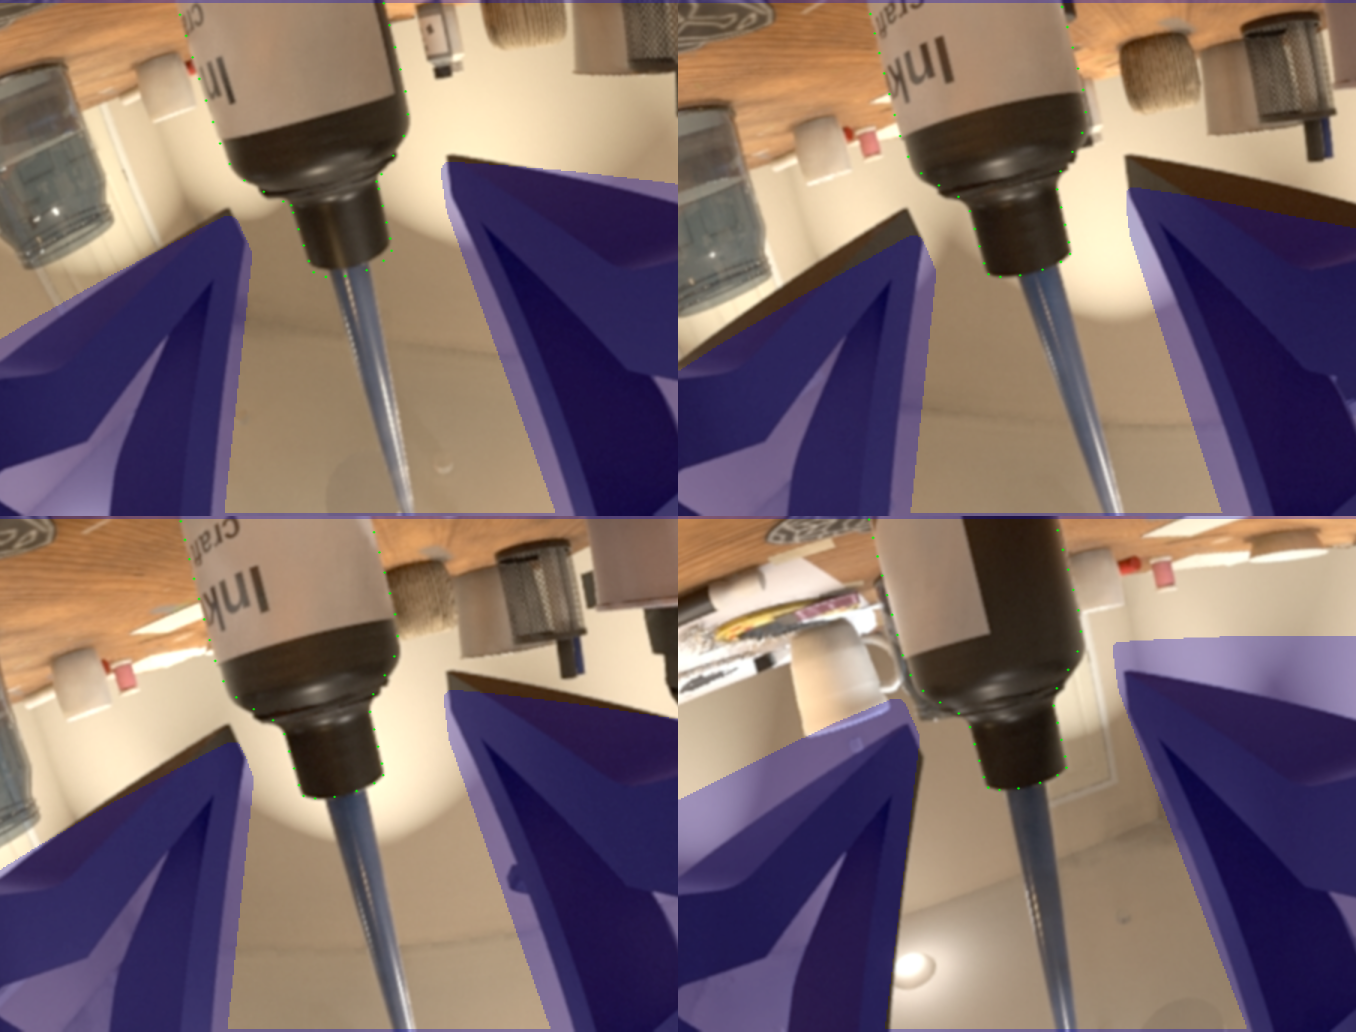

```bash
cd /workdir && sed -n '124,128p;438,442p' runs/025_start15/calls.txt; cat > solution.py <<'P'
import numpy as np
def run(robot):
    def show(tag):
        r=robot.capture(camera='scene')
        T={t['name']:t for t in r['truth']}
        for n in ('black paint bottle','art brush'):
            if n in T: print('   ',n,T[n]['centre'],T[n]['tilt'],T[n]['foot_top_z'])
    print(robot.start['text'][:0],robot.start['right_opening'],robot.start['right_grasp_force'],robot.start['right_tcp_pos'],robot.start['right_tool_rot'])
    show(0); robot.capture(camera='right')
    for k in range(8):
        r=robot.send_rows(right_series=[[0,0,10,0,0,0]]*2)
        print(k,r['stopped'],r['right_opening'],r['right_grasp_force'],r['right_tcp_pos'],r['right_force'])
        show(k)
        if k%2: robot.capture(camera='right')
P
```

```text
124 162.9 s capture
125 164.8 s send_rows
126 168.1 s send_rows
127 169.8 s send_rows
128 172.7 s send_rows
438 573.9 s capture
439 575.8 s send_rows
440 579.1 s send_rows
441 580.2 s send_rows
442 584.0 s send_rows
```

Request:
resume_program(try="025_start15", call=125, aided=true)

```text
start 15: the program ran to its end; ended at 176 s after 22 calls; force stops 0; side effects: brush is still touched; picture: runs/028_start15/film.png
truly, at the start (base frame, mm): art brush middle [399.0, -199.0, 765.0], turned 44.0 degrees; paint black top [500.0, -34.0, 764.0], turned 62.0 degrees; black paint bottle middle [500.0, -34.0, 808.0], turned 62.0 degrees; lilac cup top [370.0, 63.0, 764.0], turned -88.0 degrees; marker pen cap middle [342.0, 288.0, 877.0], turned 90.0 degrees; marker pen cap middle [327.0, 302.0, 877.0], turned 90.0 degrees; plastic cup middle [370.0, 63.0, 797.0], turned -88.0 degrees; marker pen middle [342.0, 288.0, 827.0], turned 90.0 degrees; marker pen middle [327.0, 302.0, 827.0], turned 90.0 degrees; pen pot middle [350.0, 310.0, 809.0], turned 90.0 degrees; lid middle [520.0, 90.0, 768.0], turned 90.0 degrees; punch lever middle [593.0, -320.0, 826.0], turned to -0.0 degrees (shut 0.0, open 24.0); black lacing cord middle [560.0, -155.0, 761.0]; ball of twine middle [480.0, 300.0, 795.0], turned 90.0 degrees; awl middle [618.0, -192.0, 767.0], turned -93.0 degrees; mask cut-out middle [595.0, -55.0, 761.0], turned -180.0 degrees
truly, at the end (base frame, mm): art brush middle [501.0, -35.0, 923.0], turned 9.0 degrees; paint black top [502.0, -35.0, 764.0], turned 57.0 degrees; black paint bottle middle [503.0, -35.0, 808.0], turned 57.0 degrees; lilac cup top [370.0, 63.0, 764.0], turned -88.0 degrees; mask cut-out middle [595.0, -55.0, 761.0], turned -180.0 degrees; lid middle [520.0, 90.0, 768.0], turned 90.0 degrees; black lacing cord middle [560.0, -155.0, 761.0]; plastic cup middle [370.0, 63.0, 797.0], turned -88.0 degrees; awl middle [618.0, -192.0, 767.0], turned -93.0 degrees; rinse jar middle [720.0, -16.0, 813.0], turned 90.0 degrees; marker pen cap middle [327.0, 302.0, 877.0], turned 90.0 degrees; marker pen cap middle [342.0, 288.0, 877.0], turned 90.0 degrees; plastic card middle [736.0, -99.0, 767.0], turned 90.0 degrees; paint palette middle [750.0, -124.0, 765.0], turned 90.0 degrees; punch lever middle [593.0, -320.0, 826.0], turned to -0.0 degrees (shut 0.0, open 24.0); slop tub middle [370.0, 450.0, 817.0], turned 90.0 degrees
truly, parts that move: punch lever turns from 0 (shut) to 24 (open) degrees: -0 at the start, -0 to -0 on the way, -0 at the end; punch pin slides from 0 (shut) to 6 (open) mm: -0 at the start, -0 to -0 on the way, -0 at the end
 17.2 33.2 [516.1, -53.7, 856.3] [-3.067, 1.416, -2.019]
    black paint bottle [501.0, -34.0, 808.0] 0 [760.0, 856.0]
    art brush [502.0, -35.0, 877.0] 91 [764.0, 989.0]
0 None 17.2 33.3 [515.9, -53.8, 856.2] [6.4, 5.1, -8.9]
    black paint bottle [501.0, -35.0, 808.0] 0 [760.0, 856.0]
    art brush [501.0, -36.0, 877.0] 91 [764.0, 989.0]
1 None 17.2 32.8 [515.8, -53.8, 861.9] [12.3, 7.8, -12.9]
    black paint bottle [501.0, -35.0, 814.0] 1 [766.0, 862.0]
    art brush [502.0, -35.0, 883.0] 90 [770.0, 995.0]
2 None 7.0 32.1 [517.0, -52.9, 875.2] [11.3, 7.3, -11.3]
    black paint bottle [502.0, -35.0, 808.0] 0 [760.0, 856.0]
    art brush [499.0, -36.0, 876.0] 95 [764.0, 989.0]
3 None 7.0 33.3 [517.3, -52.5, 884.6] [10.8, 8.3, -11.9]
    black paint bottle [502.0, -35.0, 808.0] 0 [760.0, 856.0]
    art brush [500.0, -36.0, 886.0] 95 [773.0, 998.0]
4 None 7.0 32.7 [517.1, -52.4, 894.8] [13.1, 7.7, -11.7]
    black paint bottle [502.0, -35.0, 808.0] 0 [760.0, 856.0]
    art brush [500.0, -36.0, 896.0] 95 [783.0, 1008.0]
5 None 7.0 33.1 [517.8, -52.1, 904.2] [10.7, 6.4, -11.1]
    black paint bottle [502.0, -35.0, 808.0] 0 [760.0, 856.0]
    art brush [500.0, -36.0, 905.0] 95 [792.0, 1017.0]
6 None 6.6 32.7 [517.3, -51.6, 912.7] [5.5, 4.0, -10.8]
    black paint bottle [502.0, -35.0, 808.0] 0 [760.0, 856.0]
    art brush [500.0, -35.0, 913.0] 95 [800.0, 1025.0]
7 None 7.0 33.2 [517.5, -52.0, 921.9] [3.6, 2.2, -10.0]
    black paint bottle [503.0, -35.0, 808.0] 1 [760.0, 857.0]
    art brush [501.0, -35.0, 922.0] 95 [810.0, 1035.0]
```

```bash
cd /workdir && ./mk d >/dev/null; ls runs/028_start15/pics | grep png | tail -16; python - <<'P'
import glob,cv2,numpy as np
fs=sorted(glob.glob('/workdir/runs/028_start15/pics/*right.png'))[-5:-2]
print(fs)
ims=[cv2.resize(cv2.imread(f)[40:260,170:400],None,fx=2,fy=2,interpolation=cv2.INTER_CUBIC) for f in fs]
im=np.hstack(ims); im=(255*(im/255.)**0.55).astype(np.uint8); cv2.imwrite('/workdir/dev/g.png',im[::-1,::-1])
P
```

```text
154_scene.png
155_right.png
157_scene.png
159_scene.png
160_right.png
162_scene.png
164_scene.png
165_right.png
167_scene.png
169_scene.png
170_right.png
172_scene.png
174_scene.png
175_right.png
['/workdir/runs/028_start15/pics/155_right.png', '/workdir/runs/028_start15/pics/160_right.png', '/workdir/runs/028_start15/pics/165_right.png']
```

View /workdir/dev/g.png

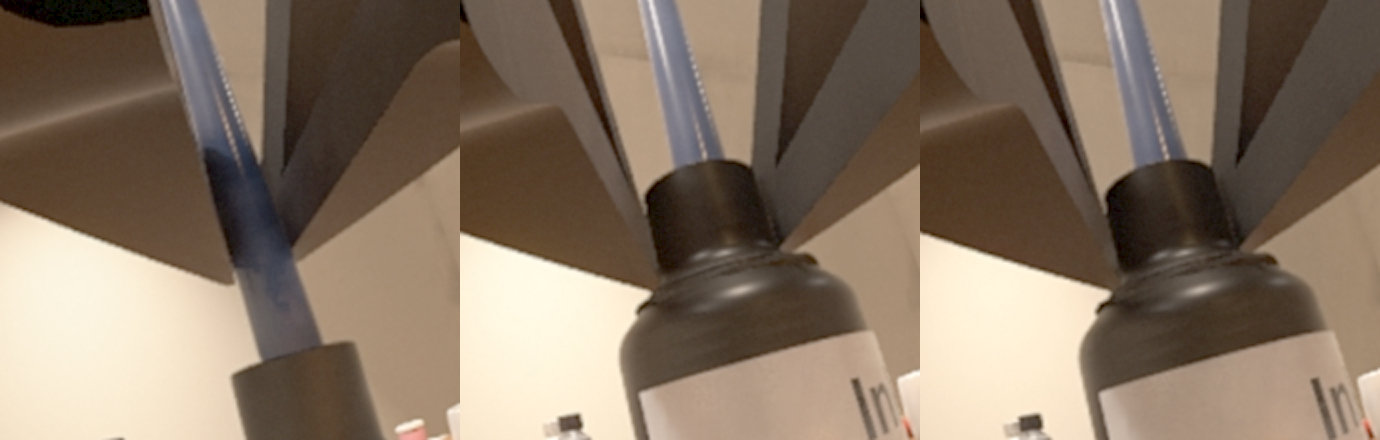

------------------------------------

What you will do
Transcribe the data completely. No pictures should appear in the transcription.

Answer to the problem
```bash
cd /workdir && sed -n '124,128p;438,442p' runs/025_start15/calls.txt; cat > solution.py <<'P'
import numpy as np
def run(robot):
    def show(tag):
        r=robot.capture(camera='scene')
        T={t['name']:t for t in r['truth']}
        for n in ('black paint bottle','art brush'):
            if n in T: print('   ',n,T[n]['centre'],T[n]['tilt'],T[n]['foot_top_z'])
    print(robot.start['text'][:0],robot.start['right_opening'],robot.start['right_grasp_force'],robot.start['right_tcp_pos'],robot.start['right_tool_rot'])
    show(0); robot.capture(camera='right')
    for k in range(8):
        r=robot.send_rows(right_series=[[0,0,10,0,0,0]]*2)
        print(k,r['stopped'],r['right_opening'],r['right_grasp_force'],r['right_tcp_pos'],r['right_force'])
        show(k)
        if k%2: robot.capture(camera='right')
P
```

```text
124 162.9 s capture
125 164.8 s send_rows
126 168.1 s send_rows
127 169.8 s send_rows
128 172.7 s send_rows
438 573.9 s capture
439 575.8 s send_rows
440 579.1 s send_rows
441 580.2 s send_rows
442 584.0 s send_rows
```

Request:
resume_program(try="025_start15", call=125, aided=true)

```text
start 15: the program ran to its end; ended at 176 s after 22 calls; force stops 0; side effects: brush is still touched; picture: runs/028_start15/film.png
truly, at the start (base frame, mm): art brush middle [399.0, -199.0, 765.0], turned 44.0 degrees; paint black top [500.0, -34.0, 764.0], turned 62.0 degrees; black paint bottle middle [500.0, -34.0, 808.0], turned 62.0 degrees; lilac cup top [370.0, 63.0, 764.0], turned -88.0 degrees; marker pen cap middle [342.0, 288.0, 877.0], turned 90.0 degrees; marker pen cap middle [327.0, 302.0, 877.0], turned 90.0 degrees; plastic cup middle [370.0, 63.0, 797.0], turned -88.0 degrees; marker pen middle [342.0, 288.0, 827.0], turned 90.0 degrees; marker pen middle [327.0, 302.0, 827.0], turned 90.0 degrees; pen pot middle [350.0, 310.0, 809.0], turned 90.0 degrees; lid middle [520.0, 90.0, 768.0], turned 90.0 degrees; punch lever middle [593.0, -320.0, 826.0], turned to -0.0 degrees (shut 0.0, open 24.0); black lacing cord middle [560.0, -155.0, 761.0]; ball of twine middle [480.0, 300.0, 795.0], turned 90.0 degrees; awl middle [618.0, -192.0, 767.0], turned -93.0 degrees; mask cut-out middle [595.0, -55.0, 761.0], turned -180.0 degrees
truly, at the end (base frame, mm): art brush middle [501.0, -35.0, 923.0], turned 9.0 degrees; paint black top [502.0, -35.0, 764.0], turned 57.0 degrees; black paint bottle middle [503.0, -35.0, 808.0], turned 57.0 degrees; lilac cup top [370.0, 63.0, 764.0], turned -88.0 degrees; mask cut-out middle [595.0, -55.0, 761.0], turned -180.0 degrees; lid middle [520.0, 90.0, 768.0], turned 90.0 degrees; black lacing cord middle [560.0, -155.0, 761.0]; plastic cup middle [370.0, 63.0, 797.0], turned -88.0 degrees; awl middle [618.0, -192.0, 767.0], turned -93.0 degrees; rinse jar middle [720.0, -16.0, 813.0], turned 90.0 degrees; marker pen cap middle [327.0, 302.0, 877.0], turned 90.0 degrees; marker pen cap middle [342.0, 288.0, 877.0], turned 90.0 degrees; plastic card middle [736.0, -99.0, 767.0], turned 90.0 degrees; paint palette middle [750.0, -124.0, 765.0], turned 90.0 degrees; punch lever middle [593.0, -320.0, 826.0], turned to -0.0 degrees (shut 0.0, open 24.0); slop tub middle [370.0, 450.0, 817.0], turned 90.0 degrees
truly, parts that move: punch lever turns from 0 (shut) to 24 (open) degrees: -0 at the start, -0 to -0 on the way, -0 at the end; punch pin slides from 0 (shut) to 6 (open) mm: -0 at the start, -0 to -0 on the way, -0 at the end
 17.2 33.2 [516.1, -53.7, 856.3] [-3.067, 1.416, -2.019]
    black paint bottle [501.0, -34.0, 808.0] 0 [760.0, 856.0]
    art brush [502.0, -35.0, 877.0] 91 [764.0, 989.0]
0 None 17.2 33.3 [515.9, -53.8, 856.2] [6.4, 5.1, -8.9]
    black paint bottle [501.0, -35.0, 808.0] 0 [760.0, 856.0]
    art brush [501.0, -36.0, 877.0] 91 [764.0, 989.0]
1 None 17.2 32.8 [515.8, -53.8, 861.9] [12.3, 7.8, -12.9]
    black paint bottle [501.0, -35.0, 814.0] 1 [766.0, 862.0]
    art brush [502.0, -35.0, 883.0] 90 [770.0, 995.0]
2 None 7.0 32.1 [517.0, -52.9, 875.2] [11.3, 7.3, -11.3]
    black paint bottle [502.0, -35.0, 808.0] 0 [760.0, 856.0]
    art brush [499.0, -36.0, 876.0] 95 [764.0, 989.0]
3 None 7.0 33.3 [517.3, -52.5, 884.6] [10.8, 8.3, -11.9]
    black paint bottle [502.0, -35.0, 808.0] 0 [760.0, 856.0]
    art brush [500.0, -36.0, 886.0] 95 [773.0, 998.0]
4 None 7.0 32.7 [517.1, -52.4, 894.8] [13.1, 7.7, -11.7]
    black paint bottle [502.0, -35.0, 808.0] 0 [760.0, 856.0]
    art brush [500.0, -36.0, 896.0] 95 [783.0, 1008.0]
5 None 7.0 33.1 [517.8, -52.1, 904.2] [10.7, 6.4, -11.1]
    black paint bottle [502.0, -35.0, 808.0] 0 [760.0, 856.0]
    art brush [500.0, -36.0, 905.0] 95 [792.0, 1017.0]
6 None 6.6 32.7 [517.3, -51.6, 912.7] [5.5, 4.0, -10.8]
    black paint bottle [502.0, -35.0, 808.0] 0 [760.0, 856.0]
    art brush [500.0, -35.0, 913.0] 95 [800.0, 1025.0]
7 None 7.0 33.2 [517.5, -52.0, 921.9] [3.6, 2.2, -10.0]
    black paint bottle [503.0, -35.0, 808.0] 1 [760.0, 857.0]
    art brush [501.0, -35.0, 922.0] 95 [810.0, 1035.0]
```

```bash
cd /workdir && ./mk d >/dev/null; ls runs/028_start15/pics | grep png | tail -16; python - <<'P'
import glob,cv2,numpy as np
fs=sorted(glob.glob('/workdir/runs/028_start15/pics/*right.png'))[-5:-2]
print(fs)
ims=[cv2.resize(cv2.imread(f)[40:260,170:400],None,fx=2,fy=2,interpolation=cv2.INTER_CUBIC) for f in fs]
im=np.hstack(ims); im=(255*(im/255.)**0.55).astype(np.uint8); cv2.imwrite('/workdir/dev/g.png',im[::-1,::-1])
P
```

```text
154_scene.png
155_right.png
157_scene.png
159_scene.png
160_right.png
162_scene.png
164_scene.png
165_right.png
167_scene.png
169_scene.png
170_right.png
172_scene.png
174_scene.png
175_right.png
['/workdir/runs/028_start15/pics/155_right.png', '/workdir/runs/028_start15/pics/160_right.png', '/workdir/runs/028_start15/pics/165_right.png']
```

View /workdir/dev/g.png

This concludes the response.